Upon leaving the region of Seville, the young Abu Madyan traveled south for three or four days, until he reached a hillock near the sea, upon which he found a tent. An old man (shaykh), wearing nothing except what was necessary to cover his nakedness, emerged from the tent and walked toward him. Thinking that the younger man was a captive who had fled from a Christian raiding parry, he asked Abu Madyan about his situation. When told of the young man’s desire to learn the fundamentals of Islam, the shaykh allowed him to remain in his company for a few days.
Then he took a rope, tied a nail to its end, threw it into the sea, and pulled out a fish, which he cooked so that I could eat it. I stayed with him for three days, and whenever I was hungry he would throw that rope and nail into the sea and pull out a fish. Then he would cook it and I would eat it. After [three days had passed] he said to me, ‘I see that you covet honor (amr).Return to the city, for God is not [properly] worshipped except with knowledge.’
Heeding his ascetic companion’s advice, Abu Madyan returned to Seville, from whence he proceeded to Jerez (Sharish) and Algeciras (al-Jazira al-Khadra’). From Algeciras he crossed the Straits of Gibraltar to Tangier (Tanja) and went from there to Ceuta (Sabta), where he labored for a time in the employ of local fishermen. Impatient to gain the knowledge he so earnestly desired, with the little money he had earned Abu Madyan next traveled to Marrakesh (Marrakush), then the rapidly growing capital of the Almoravid state.
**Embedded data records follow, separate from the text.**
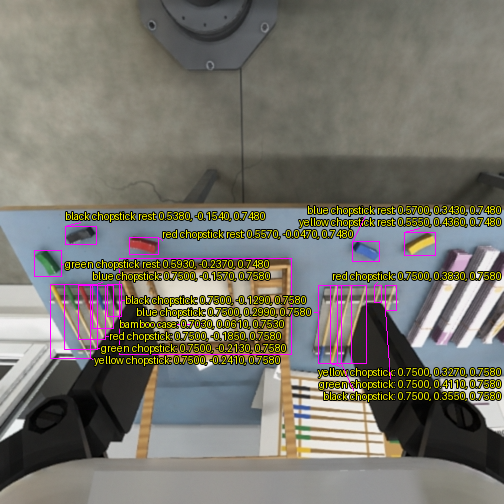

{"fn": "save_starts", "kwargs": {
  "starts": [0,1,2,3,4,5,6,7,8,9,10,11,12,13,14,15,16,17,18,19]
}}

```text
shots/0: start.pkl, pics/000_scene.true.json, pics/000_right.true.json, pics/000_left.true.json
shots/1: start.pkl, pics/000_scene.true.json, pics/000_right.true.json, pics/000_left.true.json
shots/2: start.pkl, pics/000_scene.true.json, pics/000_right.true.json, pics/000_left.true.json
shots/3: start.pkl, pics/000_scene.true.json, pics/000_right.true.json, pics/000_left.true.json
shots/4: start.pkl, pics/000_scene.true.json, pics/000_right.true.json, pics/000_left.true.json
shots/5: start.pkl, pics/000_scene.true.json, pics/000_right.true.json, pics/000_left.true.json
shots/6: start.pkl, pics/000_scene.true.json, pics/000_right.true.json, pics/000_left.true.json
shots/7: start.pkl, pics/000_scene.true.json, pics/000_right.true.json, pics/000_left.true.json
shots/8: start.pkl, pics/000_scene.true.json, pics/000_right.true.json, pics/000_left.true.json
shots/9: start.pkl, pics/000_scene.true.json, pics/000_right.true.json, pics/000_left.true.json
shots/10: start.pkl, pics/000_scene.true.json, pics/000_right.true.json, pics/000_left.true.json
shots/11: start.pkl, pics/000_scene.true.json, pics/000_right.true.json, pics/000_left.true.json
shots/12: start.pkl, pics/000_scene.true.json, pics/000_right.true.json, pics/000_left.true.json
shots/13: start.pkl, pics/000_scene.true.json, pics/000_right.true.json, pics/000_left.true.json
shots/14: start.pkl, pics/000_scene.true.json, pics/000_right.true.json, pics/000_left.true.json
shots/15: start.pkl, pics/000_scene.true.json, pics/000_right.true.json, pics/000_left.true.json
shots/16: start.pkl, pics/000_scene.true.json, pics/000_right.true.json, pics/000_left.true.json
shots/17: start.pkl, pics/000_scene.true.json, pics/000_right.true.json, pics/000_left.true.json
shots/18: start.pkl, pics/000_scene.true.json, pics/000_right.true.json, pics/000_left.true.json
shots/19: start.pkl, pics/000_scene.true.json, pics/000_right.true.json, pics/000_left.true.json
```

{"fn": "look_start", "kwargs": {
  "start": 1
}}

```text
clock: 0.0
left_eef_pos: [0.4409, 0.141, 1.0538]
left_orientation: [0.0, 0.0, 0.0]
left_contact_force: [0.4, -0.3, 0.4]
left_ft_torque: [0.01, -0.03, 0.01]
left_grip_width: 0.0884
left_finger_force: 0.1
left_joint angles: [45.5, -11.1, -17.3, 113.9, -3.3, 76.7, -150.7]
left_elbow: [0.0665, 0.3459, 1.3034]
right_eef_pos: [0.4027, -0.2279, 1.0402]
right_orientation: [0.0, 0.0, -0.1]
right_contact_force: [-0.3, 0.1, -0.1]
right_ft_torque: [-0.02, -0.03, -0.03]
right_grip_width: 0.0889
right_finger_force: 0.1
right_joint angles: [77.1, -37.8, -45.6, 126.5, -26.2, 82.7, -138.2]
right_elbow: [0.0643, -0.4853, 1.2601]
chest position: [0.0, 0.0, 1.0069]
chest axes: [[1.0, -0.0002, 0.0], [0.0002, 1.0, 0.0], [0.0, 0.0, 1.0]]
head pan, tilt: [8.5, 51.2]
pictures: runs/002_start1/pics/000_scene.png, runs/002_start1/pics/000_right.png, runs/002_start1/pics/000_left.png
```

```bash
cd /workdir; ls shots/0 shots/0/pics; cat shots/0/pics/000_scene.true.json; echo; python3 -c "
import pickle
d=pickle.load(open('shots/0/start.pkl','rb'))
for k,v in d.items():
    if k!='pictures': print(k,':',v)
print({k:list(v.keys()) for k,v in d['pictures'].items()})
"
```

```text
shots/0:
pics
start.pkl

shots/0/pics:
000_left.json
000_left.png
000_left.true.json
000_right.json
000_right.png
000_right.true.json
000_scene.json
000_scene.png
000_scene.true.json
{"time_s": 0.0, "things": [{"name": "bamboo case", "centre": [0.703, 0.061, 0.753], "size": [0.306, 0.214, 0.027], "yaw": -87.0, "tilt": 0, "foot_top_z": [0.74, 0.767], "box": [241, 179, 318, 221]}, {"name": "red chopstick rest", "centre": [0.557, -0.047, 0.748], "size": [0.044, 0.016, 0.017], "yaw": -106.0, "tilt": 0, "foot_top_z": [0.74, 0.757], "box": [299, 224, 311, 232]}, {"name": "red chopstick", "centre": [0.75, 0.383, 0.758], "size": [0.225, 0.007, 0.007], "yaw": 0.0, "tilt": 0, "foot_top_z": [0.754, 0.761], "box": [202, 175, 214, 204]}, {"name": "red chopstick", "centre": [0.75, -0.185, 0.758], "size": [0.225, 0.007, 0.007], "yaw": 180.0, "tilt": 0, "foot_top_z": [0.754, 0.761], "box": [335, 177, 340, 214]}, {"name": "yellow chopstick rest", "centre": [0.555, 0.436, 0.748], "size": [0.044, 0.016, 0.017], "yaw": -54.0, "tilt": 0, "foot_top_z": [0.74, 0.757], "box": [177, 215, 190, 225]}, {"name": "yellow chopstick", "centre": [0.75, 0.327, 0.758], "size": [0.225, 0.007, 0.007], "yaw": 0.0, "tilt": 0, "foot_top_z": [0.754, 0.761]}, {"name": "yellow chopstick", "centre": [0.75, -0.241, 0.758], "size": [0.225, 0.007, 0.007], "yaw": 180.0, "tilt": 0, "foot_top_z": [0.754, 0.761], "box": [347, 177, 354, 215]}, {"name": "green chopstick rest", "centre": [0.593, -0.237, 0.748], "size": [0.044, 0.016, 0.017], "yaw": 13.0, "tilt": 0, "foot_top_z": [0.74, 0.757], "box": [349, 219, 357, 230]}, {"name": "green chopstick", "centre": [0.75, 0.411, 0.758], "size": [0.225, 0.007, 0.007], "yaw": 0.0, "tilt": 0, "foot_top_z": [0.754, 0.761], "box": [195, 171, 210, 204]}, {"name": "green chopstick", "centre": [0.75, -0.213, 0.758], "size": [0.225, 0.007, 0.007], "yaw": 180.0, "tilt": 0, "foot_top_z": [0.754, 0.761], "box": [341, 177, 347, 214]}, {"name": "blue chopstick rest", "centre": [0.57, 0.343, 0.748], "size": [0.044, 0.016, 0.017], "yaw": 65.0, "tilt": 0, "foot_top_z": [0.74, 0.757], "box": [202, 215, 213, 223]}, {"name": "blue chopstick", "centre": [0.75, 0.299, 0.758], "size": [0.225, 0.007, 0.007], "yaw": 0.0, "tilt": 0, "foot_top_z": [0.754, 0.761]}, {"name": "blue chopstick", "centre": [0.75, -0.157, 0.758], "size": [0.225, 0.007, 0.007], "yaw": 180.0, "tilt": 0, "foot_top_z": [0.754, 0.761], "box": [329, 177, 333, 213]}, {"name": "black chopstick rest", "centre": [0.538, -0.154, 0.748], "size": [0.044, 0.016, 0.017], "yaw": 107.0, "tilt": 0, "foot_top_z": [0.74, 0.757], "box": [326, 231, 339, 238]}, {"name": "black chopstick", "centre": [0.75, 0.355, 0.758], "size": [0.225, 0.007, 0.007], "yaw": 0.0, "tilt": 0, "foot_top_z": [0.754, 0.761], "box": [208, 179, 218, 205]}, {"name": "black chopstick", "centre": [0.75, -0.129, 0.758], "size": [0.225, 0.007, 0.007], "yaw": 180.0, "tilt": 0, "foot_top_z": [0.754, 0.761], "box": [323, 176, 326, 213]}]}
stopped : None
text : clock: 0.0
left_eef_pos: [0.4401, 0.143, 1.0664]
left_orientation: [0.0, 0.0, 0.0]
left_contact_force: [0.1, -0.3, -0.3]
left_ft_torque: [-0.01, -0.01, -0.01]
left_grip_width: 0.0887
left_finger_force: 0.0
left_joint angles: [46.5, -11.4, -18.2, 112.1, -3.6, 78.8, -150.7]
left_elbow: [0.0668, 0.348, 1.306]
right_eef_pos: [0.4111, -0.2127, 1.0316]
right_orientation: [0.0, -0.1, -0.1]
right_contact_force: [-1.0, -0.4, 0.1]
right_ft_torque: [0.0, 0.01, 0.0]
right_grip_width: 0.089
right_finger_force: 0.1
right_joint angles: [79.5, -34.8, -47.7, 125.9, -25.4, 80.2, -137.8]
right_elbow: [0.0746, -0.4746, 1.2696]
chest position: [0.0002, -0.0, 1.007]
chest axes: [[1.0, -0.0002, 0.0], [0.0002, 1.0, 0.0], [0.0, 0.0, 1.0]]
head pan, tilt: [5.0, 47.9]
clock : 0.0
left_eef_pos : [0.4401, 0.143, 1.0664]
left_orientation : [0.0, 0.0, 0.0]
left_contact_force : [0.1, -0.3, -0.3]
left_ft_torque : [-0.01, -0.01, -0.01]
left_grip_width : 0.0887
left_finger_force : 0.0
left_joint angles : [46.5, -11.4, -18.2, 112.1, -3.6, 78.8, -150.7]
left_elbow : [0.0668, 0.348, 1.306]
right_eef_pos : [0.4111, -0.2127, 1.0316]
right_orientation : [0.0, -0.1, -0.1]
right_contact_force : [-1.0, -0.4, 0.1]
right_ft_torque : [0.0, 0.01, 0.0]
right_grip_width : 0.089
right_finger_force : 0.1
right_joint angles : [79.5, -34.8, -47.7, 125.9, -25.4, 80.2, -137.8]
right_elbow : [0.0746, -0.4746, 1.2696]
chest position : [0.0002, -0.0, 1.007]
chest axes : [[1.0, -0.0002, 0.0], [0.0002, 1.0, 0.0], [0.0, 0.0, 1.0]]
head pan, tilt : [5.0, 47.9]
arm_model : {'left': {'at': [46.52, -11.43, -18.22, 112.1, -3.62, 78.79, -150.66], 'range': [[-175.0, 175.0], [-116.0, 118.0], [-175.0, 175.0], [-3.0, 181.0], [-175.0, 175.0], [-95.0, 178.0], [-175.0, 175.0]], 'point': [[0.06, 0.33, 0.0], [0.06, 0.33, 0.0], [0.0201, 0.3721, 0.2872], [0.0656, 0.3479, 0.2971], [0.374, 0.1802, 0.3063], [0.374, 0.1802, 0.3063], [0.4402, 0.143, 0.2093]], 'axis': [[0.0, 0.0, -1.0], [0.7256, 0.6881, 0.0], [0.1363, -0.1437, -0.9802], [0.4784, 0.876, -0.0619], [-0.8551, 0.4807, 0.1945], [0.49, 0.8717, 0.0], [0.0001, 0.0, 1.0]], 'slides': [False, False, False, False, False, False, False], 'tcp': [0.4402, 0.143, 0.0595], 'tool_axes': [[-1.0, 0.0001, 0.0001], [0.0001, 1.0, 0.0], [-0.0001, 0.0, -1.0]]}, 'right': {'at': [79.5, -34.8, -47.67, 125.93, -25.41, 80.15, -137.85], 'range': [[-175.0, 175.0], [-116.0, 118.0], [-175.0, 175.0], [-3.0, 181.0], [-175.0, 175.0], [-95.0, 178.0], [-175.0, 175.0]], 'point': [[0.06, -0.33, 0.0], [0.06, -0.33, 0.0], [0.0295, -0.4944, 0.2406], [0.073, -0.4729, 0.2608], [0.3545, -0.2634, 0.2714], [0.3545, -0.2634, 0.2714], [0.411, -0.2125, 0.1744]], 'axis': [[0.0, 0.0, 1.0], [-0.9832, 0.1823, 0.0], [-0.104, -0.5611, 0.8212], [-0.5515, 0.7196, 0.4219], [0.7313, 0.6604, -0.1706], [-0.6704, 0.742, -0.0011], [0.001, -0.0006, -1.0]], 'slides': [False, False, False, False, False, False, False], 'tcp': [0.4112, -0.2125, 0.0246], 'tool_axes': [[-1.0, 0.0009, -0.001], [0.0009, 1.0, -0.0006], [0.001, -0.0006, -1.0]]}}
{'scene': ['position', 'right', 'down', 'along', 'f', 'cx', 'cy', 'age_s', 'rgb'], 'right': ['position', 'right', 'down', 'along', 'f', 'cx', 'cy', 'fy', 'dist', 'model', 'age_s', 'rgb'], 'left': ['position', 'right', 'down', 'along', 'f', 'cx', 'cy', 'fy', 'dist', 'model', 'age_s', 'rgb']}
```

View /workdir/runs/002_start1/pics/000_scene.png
Upon arriving in Marrakesh, Abu Madyan was recruited by these mercenaries and drafted into the regiment of Andalusians that was charged with defending the Almoravid capital. The shaykh apparently suffered further exploitation during the period of his military service, for he mentions that other, more experienced soldiers would regularly steal his wages, leaving him only a little with which to provide for his needs. Finally, someone said to him, ‘If you want to devote yourself to religion, go to the city of Fez (Fas).’
So I turned toward [Fez] and attached myself to its mosque-university (the famous Jami’ al-Qarawiyyin), where I learned to make the ablution and the prayer and sat in the study circles of legists and hadith specialists. I retained nothing of their words, however, until I sat at the feet of a shaykh whose words were retained firmly within my heart. I asked whom he was and was told, ‘Abu’l-Hasan [Ali] ibn Hirzihim’. [I went to this shaykh] and told him that I could memorize only what I had learned from him alone and he said to me, ‘These [others] speak with parts of their tongues, but their words are not worthy [even] to call the prayer. Since I seek [only] God with my words, they come from the heart and enter the heart.’